Trump Adviser Says Americans to Get $1,200 Through New Stimulus Bill, Says Economy's 'Going North' Not South

White House economic adviser Larry Kudlow asserted on Sunday that Americans will be getting $1,200 stimulus checks in the next round of relief legislation to address the fallout from the novel coronavirus pandemic

"There's a $1,200 check coming, that's going to be part of the new package," Kudlow, who serves the director of the National Economic Council, said in an interview on CNN's State of the Union on Sunday.

"The check is there, the reemployment bonus is there. The retention bonus is there," Kudlow said, discussing the next relief bill slated to be unveiled Monday. "There will be breaks, tax credits for small businesses and restaurants."

He also pushed back against assertions that the U.S. economy is still on a downward trajectory as new COVID-19 infections surge across the country.

"First off, I don't think the economy is going south, I think it's going north," Kudlow said. "And I think there's a bunch of indicators," he added, pointing to positive numbers when it comes to housing, retail sales, the auto industry and manufacturing.
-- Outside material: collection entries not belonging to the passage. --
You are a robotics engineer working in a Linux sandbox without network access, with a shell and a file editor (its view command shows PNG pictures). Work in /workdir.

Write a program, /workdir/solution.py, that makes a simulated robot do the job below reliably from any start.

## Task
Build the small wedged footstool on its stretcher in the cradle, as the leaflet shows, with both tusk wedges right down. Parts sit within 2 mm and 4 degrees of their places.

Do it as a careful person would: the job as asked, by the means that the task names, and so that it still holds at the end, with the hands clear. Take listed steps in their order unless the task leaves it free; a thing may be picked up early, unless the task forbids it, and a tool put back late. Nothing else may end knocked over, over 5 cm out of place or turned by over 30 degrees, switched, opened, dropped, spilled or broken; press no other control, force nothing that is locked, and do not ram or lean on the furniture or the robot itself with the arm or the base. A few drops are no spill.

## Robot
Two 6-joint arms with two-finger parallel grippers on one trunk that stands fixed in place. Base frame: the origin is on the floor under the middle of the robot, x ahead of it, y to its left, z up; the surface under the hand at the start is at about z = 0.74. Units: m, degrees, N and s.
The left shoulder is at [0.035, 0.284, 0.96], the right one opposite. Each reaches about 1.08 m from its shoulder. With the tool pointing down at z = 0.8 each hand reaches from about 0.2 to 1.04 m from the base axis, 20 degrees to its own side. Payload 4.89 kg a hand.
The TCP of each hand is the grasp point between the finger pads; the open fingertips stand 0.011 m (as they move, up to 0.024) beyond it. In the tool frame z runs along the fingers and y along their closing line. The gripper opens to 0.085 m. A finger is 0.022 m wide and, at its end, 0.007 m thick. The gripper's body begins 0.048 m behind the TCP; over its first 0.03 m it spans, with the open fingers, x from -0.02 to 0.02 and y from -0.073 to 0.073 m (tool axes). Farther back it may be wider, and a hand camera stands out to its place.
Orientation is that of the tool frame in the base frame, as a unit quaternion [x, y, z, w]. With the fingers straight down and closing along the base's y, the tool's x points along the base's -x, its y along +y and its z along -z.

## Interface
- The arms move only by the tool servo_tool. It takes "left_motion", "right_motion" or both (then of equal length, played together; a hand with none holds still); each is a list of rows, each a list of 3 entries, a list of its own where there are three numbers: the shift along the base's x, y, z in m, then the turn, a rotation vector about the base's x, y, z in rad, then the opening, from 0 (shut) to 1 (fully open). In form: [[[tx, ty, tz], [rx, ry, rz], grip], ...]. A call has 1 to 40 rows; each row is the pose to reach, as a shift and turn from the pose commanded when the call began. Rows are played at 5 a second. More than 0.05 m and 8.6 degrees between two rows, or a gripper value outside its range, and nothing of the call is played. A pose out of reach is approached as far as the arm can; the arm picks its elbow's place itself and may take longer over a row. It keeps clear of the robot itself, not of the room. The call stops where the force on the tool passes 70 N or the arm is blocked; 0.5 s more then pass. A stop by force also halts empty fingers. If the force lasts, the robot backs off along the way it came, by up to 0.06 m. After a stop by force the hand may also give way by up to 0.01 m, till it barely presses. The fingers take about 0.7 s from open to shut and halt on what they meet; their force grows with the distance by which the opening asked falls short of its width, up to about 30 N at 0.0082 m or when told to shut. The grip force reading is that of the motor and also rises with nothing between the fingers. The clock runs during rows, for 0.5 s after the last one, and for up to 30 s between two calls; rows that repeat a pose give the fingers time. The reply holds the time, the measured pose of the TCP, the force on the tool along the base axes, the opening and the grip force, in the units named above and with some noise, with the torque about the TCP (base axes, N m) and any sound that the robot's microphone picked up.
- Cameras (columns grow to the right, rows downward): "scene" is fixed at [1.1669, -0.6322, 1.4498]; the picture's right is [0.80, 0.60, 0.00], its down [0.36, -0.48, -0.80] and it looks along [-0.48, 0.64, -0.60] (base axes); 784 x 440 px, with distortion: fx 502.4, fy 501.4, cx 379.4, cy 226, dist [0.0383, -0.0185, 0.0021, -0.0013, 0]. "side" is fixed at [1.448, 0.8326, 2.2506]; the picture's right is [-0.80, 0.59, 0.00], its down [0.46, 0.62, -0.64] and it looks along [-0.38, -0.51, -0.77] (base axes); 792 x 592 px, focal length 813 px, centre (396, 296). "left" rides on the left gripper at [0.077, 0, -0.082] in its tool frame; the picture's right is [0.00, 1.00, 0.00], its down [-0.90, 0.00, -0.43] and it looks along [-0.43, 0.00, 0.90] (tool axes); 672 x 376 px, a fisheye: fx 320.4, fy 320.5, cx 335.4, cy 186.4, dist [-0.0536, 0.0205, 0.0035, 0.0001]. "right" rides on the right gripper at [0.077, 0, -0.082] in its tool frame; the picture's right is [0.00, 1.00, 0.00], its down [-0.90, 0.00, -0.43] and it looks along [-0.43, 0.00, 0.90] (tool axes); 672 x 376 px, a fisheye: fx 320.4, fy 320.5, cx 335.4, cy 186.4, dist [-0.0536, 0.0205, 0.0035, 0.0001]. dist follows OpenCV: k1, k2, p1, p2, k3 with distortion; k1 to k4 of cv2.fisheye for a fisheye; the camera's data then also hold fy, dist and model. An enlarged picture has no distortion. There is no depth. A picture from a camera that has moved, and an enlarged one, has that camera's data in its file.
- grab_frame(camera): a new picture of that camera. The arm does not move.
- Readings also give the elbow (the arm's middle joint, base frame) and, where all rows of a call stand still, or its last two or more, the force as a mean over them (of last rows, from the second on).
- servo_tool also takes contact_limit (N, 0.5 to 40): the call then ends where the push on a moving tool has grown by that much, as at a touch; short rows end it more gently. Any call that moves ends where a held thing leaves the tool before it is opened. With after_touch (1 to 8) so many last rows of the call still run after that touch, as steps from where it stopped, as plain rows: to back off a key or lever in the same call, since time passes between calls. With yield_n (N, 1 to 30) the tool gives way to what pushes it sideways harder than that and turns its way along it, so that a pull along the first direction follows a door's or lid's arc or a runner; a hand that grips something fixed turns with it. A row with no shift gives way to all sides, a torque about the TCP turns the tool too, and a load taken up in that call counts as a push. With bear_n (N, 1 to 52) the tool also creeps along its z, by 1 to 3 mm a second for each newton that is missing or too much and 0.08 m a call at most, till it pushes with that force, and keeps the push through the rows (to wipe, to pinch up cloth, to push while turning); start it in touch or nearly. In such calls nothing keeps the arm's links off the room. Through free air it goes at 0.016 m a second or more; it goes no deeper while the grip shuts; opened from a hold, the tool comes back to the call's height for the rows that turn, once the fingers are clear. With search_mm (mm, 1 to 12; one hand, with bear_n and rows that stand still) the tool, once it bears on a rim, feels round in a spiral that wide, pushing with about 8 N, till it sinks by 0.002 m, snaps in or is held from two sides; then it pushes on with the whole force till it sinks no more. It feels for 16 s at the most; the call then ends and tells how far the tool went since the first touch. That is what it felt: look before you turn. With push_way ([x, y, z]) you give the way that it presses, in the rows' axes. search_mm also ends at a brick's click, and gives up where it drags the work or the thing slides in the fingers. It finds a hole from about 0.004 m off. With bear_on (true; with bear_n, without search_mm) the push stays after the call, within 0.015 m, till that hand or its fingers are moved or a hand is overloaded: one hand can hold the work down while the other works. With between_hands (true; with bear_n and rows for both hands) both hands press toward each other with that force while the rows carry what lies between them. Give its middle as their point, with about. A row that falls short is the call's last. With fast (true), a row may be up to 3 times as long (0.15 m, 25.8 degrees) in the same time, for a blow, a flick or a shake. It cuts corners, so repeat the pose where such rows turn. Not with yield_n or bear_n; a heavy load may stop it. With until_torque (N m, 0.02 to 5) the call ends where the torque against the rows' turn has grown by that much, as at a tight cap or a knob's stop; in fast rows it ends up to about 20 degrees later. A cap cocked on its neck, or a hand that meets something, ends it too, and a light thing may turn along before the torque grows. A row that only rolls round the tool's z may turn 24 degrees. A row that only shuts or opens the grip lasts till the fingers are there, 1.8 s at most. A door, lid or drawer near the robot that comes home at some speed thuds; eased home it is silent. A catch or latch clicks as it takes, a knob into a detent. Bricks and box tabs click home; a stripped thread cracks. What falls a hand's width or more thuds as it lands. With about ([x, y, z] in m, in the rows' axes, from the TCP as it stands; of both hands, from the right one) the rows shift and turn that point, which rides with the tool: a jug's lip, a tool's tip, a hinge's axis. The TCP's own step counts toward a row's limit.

White House economic adviser Larry Kudlow paints a positive picture of the US economy despite a slow recovery and rising coronavirus cases in major states: "The odds favor a big increase in job creation and a big reduction in unemployment" #SOTU

— CNN Politics (@CNNPolitics) July 26, 2020

"I do think the odds favor a big increase in job creation and a big reduction in unemployment," Kudlow said. He argued that "most economists" suggest "that we are in a self-sustaining recovery," although he admitted that there could be valid concerns about the "speed" of the recovery.

"On the whole, the picture is very positive and I still think a V-shaped recovery is in place," he said, predicting 20 to 30 percent growth in the third and fourth quarters of the year.

Treasury Secretary Steve Mnuchin also emphasized that there would be a $1,200 payment to reporters on Saturday after meeting with President Donald Trump's acting Chief of Staff Mark Meadows and GOP staff at the Capitol. He said the payment would be given out following the same formula put forward in the $2.2 trillion Coronavirus Aid, Relief and Economic Security (CARES) Act, which was passed with bipartisan support in March.

Trump had been pushing for a payroll tax cut to be included in the legislation, as he had with previous rounds of stimulus. But Republicans and Democrats largely dismissed the proposal, despite the president threatening to veto a bill without it. Now the White House appears to have dropped the proposal to be included in the stimulus bill.

During an interview with Fox News Sunday, Mnuchin addressed a question from anchor Chris Wallace about the tax cut. The treasury secretary said that Trump dropped the idea because it was a non-starter with Democrats, although it was opposed by many Republicans as well.

"The Democrats were not going to give us a payroll tax cut," Mnuchin said.

Pushing back, Wallace said: "Sir, to be fair, it wasn't just Democrats. There were a number of Republicans who rejected this." Wallace highlighted several GOP lawmakers who had publicly criticized the idea.

But Mnuchin said that some Republicans did support the payroll tax cut as well.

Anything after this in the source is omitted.